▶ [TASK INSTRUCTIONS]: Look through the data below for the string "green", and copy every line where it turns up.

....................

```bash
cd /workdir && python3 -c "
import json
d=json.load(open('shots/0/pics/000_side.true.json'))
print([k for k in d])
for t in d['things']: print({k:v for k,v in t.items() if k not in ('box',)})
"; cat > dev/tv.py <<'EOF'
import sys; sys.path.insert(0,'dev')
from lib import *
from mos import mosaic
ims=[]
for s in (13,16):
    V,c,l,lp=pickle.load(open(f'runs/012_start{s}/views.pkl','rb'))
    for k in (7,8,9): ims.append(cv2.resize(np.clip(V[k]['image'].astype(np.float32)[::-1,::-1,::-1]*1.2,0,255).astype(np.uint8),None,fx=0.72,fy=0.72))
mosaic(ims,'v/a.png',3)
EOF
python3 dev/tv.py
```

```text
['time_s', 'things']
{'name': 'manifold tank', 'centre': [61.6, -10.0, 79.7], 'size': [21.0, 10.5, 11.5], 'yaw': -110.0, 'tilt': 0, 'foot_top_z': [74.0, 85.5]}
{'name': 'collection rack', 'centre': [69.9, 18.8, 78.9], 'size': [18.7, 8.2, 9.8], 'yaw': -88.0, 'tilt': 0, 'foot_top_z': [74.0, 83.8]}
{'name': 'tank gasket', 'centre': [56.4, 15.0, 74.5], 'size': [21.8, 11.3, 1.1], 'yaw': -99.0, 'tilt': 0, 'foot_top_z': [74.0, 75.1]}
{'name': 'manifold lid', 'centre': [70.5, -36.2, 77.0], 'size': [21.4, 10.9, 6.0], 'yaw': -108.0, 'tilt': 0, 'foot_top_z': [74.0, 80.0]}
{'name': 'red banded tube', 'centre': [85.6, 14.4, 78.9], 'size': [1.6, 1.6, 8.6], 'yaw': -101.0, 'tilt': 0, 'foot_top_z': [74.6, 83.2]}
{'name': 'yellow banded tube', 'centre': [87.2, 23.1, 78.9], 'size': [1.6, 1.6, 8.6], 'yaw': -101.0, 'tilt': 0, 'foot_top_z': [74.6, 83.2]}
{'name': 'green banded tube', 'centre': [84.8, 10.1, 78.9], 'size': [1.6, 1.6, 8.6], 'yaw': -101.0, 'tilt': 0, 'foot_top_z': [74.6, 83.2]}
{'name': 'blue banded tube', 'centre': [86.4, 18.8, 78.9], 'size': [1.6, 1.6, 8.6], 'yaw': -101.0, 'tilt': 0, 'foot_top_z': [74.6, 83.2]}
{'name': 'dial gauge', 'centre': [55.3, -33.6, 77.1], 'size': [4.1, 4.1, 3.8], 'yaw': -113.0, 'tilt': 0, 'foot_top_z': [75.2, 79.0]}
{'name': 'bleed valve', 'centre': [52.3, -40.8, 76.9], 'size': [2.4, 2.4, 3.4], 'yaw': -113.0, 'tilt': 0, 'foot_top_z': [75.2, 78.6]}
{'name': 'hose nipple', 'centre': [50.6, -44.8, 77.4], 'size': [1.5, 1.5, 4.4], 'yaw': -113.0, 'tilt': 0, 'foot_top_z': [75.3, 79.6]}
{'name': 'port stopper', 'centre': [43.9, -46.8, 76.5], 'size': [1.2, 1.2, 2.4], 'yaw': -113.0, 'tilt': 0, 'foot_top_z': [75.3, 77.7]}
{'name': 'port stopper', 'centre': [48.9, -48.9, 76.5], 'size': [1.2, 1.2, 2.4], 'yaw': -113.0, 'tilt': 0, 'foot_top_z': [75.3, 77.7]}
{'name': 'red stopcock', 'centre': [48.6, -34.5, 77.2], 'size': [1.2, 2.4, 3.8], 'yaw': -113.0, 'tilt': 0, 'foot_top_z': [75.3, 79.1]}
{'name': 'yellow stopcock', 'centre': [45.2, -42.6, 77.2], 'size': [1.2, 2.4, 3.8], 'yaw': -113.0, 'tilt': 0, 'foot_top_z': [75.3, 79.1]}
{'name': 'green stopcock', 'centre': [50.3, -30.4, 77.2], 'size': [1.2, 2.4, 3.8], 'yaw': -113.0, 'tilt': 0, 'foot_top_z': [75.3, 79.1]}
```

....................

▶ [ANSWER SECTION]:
{'name': 'green banded tube', 'centre': [84.8, 10.1, 78.9], 'size': [1.6, 1.6, 8.6], 'yaw': -101.0, 'tilt': 0, 'foot_top_z': [74.6, 83.2]}
{'name': 'green stopcock', 'centre': [50.3, -30.4, 77.2], 'size': [1.2, 2.4, 3.8], 'yaw': -113.0, 'tilt': 0, 'foot_top_z': [75.3, 79.1]}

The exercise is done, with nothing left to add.